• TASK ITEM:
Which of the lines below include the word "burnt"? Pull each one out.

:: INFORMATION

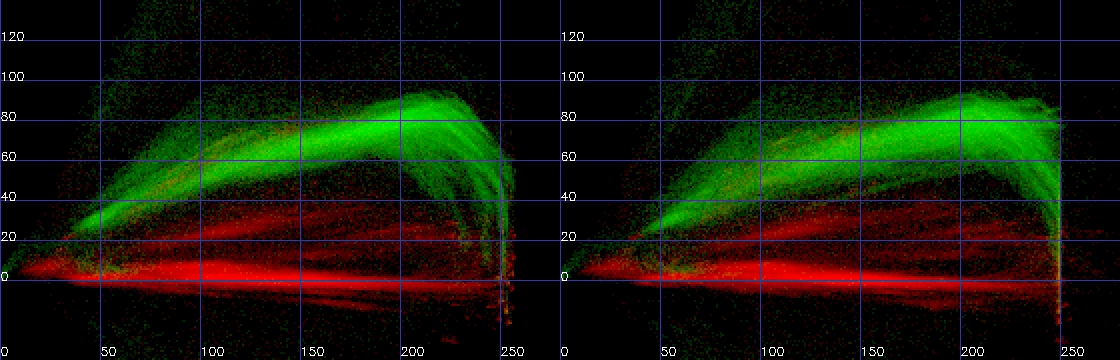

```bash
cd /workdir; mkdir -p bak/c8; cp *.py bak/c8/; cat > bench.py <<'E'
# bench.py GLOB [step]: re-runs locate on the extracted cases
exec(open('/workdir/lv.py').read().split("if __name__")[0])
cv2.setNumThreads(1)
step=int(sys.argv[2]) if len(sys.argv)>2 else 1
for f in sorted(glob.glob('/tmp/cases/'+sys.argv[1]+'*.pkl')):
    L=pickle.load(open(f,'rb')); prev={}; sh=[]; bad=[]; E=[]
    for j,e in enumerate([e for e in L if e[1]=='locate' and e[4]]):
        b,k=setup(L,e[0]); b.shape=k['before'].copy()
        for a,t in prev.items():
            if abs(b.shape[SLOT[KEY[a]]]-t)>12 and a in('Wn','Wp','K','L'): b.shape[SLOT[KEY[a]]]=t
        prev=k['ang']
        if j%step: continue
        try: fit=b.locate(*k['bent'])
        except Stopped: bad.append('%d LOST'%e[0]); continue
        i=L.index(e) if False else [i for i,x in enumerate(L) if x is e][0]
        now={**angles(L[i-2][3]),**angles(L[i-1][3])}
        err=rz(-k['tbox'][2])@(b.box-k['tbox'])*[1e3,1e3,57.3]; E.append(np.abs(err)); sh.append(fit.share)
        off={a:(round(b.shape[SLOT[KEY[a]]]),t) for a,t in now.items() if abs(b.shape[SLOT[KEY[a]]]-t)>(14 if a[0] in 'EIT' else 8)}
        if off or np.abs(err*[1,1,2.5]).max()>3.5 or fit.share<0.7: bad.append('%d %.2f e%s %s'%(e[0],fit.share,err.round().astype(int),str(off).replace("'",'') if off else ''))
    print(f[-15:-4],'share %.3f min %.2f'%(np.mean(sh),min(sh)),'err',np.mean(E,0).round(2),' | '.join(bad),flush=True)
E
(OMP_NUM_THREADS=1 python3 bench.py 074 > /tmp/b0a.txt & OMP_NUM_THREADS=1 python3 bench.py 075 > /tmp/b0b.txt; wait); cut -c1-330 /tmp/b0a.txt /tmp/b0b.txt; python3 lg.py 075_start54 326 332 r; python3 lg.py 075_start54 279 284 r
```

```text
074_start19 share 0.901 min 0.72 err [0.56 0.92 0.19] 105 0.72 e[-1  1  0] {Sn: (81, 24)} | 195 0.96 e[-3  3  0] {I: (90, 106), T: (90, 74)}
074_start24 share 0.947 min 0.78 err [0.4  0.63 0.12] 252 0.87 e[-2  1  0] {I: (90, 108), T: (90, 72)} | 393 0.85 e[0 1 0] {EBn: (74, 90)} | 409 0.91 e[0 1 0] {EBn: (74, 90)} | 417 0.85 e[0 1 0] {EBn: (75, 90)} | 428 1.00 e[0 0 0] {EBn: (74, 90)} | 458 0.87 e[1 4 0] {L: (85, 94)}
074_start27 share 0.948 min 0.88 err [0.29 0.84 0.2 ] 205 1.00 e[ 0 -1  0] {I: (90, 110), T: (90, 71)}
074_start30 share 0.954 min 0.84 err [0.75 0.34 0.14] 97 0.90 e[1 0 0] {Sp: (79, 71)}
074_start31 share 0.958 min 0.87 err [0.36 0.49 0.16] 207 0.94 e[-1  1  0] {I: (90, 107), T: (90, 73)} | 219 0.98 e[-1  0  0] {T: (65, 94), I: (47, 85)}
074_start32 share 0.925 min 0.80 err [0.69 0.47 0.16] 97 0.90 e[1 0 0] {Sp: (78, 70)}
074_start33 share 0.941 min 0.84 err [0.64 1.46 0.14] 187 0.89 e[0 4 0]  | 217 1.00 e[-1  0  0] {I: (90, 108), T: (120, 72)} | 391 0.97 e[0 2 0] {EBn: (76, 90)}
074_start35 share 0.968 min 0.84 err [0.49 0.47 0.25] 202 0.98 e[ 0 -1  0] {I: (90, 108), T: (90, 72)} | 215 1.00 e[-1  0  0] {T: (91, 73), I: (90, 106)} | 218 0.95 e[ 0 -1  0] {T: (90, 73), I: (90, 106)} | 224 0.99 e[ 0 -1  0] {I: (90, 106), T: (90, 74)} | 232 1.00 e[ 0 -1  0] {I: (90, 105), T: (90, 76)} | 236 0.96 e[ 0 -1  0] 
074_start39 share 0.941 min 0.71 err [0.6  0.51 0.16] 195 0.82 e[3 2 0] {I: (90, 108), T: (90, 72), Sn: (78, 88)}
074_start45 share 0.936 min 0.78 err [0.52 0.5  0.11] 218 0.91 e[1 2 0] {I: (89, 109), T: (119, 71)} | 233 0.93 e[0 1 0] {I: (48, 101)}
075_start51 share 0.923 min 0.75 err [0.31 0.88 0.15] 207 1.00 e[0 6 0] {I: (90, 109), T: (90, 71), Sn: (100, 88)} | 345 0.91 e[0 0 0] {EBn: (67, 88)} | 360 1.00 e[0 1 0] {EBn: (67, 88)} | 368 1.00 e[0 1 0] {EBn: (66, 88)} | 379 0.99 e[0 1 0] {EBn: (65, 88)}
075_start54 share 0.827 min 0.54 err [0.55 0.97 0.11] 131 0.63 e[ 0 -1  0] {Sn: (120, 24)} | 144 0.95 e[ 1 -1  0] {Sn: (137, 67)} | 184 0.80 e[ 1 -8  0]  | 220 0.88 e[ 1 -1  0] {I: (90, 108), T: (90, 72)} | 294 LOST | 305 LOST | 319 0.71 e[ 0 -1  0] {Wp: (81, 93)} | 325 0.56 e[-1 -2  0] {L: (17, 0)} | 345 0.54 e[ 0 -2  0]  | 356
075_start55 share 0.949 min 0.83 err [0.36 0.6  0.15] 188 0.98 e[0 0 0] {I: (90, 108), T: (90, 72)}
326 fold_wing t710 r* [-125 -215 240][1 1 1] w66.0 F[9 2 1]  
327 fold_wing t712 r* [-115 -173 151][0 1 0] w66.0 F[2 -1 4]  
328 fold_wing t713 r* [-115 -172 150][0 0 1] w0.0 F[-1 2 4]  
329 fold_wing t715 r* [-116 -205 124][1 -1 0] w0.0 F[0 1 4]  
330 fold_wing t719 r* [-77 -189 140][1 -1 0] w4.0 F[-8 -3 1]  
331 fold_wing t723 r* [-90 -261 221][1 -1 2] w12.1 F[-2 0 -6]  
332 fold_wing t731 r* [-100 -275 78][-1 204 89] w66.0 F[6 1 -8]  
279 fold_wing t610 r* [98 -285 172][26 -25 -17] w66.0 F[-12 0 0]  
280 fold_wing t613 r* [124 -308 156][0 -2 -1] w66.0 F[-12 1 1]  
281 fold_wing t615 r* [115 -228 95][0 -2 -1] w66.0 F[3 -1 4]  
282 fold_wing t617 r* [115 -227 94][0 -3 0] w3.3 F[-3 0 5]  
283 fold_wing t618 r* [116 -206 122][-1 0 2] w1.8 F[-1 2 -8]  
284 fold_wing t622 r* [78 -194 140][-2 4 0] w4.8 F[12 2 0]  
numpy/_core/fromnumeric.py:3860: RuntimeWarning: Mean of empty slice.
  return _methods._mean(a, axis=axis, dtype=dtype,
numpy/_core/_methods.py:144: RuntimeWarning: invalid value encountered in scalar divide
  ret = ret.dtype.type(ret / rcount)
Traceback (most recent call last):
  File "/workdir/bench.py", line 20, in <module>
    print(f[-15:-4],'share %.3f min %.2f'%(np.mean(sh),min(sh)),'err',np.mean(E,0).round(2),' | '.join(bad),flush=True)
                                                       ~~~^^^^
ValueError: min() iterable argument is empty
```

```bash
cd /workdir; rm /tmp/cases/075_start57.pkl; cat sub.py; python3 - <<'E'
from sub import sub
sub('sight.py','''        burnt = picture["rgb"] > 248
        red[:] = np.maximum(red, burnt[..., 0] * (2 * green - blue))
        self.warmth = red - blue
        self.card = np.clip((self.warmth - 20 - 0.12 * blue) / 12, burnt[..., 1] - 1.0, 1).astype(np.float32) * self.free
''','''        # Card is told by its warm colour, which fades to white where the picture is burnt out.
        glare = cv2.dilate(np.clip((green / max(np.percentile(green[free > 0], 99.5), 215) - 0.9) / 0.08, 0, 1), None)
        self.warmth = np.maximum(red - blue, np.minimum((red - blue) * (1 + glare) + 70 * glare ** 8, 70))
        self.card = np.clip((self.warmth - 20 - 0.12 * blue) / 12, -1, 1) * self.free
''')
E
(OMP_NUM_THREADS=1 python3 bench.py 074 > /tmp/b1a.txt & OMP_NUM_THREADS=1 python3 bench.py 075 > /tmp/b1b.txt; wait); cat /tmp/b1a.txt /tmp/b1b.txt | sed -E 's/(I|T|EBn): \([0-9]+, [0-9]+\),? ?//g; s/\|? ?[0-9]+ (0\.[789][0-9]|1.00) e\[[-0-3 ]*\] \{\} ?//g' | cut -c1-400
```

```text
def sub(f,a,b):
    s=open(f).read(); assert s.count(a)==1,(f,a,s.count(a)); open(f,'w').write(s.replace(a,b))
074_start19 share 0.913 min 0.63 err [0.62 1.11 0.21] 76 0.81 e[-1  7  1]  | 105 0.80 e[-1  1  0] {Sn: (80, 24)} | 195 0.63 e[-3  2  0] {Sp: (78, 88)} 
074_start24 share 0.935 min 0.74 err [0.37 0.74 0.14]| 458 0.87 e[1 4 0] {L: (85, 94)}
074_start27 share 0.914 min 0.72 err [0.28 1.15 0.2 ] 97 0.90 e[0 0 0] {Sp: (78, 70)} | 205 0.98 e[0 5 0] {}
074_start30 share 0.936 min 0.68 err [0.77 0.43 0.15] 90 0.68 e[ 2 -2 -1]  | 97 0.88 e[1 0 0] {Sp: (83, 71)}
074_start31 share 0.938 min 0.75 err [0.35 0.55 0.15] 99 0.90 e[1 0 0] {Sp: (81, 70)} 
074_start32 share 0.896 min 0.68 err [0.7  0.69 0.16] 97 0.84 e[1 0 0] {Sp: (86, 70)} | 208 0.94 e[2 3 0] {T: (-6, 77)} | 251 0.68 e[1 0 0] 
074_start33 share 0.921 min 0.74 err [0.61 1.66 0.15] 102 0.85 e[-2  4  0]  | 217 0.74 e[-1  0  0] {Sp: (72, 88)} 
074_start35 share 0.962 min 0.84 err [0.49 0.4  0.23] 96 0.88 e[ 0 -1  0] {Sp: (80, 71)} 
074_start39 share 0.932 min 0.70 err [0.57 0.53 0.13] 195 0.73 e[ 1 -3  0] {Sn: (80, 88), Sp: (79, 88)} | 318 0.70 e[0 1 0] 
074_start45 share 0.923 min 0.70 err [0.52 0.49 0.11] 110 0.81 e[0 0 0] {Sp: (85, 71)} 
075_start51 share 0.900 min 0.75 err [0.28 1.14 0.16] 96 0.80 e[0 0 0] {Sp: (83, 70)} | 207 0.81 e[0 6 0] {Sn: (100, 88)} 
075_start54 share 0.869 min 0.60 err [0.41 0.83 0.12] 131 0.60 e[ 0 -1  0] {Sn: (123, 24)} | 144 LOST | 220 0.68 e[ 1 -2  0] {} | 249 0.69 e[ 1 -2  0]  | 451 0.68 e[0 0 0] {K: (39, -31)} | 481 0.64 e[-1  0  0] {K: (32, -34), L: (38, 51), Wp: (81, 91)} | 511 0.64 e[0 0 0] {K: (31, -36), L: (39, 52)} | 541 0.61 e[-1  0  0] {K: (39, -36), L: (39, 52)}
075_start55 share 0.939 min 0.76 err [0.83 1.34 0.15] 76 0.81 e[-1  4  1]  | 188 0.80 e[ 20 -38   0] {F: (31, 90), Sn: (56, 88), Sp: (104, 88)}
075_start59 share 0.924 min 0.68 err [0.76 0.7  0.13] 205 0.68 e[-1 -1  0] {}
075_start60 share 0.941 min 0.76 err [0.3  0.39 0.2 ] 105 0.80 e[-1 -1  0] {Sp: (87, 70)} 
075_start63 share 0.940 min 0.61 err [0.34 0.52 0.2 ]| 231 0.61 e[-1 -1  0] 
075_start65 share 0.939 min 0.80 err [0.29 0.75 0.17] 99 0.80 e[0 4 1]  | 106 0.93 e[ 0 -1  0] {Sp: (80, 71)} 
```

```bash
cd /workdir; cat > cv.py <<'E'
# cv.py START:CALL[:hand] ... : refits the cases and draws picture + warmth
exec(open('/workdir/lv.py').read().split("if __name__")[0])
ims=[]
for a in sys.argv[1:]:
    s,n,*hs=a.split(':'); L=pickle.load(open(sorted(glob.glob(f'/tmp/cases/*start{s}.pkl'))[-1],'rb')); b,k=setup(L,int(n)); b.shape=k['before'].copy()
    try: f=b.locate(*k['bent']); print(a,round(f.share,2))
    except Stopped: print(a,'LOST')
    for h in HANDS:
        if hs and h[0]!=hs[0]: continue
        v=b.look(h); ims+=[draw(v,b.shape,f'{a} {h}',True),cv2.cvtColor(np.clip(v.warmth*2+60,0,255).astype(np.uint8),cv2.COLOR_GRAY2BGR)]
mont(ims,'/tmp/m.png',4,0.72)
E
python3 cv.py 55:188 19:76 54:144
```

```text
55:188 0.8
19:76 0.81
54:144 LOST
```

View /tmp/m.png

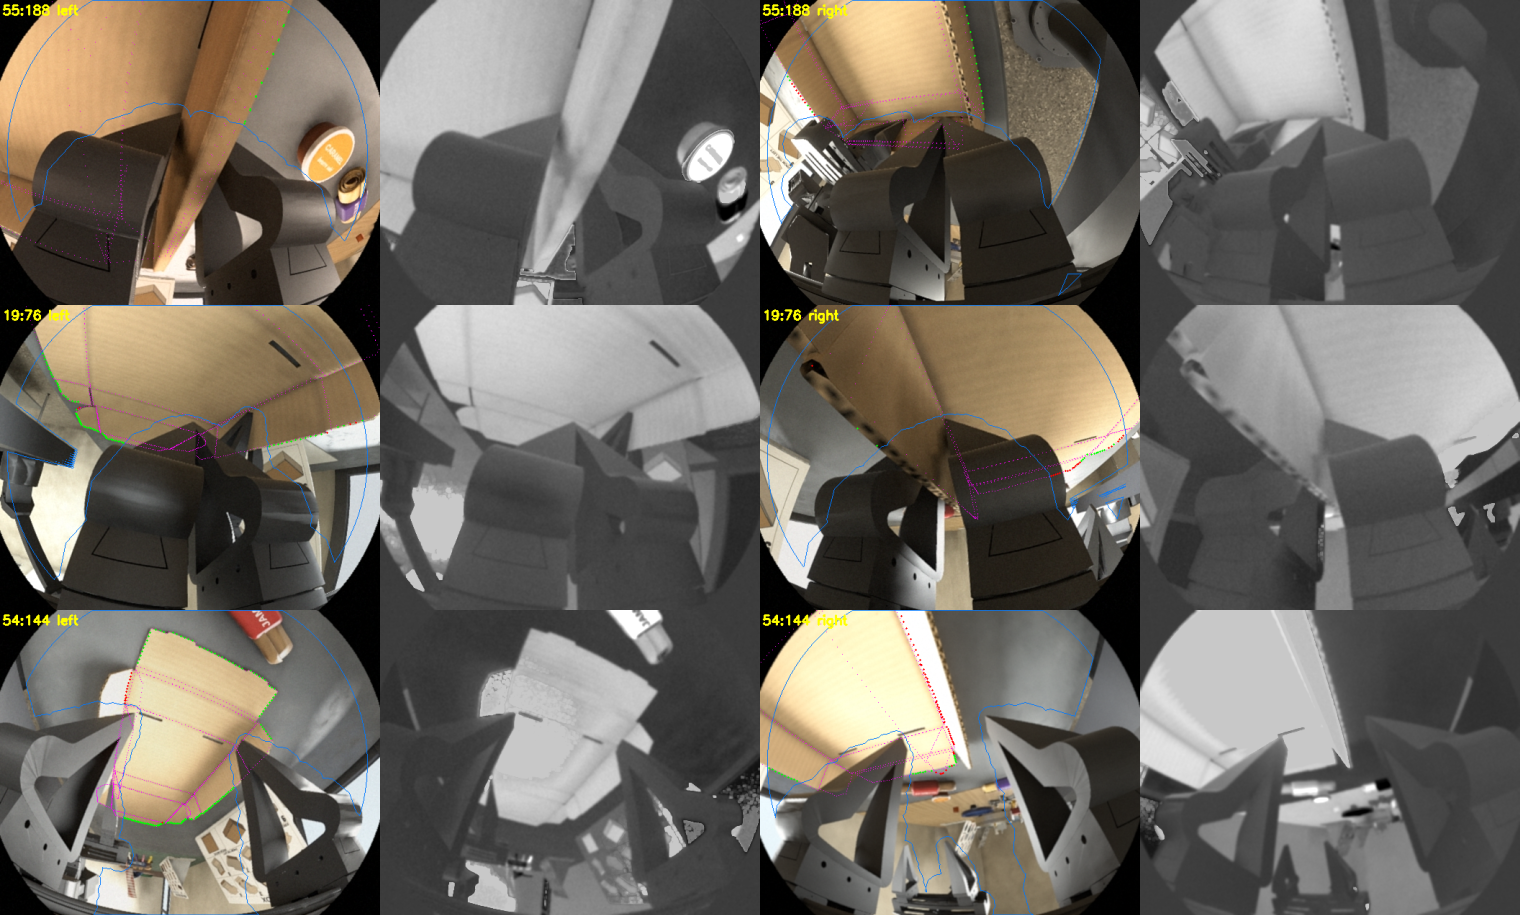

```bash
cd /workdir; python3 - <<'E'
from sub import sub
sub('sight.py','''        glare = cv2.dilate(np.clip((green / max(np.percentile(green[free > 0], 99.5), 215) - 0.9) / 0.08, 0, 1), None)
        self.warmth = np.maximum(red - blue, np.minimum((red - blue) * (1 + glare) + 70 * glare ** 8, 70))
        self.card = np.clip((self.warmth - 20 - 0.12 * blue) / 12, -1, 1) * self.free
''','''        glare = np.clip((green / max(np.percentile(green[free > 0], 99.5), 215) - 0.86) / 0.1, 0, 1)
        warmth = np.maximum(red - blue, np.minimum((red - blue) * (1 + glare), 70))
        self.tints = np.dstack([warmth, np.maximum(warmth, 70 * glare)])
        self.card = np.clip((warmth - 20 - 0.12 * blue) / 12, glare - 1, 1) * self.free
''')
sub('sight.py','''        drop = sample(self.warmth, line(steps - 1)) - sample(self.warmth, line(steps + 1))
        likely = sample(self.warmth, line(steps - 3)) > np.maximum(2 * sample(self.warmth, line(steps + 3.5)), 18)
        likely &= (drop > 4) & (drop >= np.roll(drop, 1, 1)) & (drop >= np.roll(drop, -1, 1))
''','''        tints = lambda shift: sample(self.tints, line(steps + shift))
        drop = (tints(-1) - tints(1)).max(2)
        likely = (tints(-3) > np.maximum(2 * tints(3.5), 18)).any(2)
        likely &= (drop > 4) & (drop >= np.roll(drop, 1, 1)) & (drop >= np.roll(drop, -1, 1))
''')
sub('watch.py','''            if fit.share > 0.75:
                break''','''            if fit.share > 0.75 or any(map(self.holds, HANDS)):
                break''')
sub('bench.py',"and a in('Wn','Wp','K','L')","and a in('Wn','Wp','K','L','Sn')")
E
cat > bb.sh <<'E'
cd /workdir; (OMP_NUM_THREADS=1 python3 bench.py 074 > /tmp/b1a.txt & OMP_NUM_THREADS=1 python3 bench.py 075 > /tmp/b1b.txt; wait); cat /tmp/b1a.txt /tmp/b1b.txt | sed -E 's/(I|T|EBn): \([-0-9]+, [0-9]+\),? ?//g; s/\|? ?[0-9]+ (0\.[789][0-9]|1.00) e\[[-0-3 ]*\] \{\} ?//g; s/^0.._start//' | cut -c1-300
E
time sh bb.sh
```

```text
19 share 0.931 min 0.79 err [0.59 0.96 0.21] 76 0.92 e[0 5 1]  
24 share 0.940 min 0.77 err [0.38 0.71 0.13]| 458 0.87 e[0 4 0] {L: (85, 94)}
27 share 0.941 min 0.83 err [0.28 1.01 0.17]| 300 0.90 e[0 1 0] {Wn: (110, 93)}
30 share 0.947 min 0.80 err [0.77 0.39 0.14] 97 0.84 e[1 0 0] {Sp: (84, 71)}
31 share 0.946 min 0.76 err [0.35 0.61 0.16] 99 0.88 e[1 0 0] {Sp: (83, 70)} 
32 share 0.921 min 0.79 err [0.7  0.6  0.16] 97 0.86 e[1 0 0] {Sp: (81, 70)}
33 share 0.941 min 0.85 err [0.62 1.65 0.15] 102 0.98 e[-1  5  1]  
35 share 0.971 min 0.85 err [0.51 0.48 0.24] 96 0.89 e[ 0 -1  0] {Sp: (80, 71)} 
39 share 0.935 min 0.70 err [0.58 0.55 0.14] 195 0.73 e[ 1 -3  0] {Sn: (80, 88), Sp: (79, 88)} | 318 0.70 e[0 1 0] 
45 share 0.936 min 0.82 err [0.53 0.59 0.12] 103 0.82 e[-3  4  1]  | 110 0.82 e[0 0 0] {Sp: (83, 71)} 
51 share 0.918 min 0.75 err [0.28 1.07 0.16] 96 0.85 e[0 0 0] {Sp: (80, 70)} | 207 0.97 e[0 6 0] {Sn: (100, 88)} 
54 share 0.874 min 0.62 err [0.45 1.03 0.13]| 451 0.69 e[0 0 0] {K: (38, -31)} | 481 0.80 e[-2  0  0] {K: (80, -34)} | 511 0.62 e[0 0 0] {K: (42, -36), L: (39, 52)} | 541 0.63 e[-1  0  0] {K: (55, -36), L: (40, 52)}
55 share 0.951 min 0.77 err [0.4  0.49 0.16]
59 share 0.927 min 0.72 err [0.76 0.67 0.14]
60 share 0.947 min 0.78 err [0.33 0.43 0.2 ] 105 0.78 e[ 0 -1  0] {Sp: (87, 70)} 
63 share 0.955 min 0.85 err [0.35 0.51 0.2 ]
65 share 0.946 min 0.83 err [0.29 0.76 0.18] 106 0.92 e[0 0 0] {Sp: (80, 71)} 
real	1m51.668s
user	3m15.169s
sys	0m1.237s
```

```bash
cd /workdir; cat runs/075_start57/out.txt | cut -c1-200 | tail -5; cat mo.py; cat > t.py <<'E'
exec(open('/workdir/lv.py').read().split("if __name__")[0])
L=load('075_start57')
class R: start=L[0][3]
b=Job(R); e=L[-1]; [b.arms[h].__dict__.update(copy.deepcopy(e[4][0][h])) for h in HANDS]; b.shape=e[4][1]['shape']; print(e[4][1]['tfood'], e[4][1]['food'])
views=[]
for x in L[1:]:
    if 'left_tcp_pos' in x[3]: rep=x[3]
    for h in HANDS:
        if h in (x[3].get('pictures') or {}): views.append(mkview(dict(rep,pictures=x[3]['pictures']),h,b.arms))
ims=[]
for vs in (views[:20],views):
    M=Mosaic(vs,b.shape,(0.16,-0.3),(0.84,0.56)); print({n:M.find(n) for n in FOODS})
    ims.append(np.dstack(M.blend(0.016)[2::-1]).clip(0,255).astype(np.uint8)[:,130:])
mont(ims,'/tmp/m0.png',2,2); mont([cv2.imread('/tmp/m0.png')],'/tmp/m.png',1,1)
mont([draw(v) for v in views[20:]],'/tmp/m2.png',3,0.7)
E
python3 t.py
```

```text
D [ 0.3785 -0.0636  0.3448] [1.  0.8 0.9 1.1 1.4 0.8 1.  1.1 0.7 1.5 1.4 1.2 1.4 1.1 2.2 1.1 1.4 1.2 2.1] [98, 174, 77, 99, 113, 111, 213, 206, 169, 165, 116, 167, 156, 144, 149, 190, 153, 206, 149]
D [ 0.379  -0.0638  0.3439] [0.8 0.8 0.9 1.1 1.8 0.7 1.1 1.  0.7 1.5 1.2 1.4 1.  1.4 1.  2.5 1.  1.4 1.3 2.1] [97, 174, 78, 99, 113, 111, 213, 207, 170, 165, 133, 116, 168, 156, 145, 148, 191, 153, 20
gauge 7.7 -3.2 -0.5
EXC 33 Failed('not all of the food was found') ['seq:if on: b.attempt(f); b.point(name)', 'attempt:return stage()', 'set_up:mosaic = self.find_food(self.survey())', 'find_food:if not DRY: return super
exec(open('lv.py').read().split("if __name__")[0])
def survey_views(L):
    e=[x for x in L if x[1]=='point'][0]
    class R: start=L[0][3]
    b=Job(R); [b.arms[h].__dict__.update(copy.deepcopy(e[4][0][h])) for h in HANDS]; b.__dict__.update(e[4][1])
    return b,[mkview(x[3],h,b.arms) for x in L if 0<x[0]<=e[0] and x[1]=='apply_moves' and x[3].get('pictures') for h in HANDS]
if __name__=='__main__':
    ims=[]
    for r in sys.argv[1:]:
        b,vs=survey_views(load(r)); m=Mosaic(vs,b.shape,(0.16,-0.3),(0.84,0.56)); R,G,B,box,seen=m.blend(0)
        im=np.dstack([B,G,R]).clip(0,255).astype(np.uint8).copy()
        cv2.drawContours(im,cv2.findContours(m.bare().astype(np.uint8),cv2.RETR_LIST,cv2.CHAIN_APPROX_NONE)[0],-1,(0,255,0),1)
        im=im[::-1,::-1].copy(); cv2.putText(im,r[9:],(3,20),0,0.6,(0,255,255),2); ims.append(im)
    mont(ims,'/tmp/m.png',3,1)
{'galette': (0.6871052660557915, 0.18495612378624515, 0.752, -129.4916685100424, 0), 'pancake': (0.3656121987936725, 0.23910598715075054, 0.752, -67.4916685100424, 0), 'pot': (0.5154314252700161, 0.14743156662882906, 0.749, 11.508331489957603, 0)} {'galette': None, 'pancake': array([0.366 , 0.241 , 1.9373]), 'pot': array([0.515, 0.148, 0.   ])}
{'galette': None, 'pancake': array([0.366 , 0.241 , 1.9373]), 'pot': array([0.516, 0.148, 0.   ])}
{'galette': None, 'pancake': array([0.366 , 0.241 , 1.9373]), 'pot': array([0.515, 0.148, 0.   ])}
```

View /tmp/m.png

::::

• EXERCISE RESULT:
sub('sight.py','''        burnt = picture["rgb"] > 248
        red[:] = np.maximum(red, burnt[..., 0] * (2 * green - blue))
        self.card = np.clip((self.warmth - 20 - 0.12 * blue) / 12, burnt[..., 1] - 1.0, 1).astype(np.float32) * self.free
''','''        # Card is told by its warm colour, which fades to white where the picture is burnt out.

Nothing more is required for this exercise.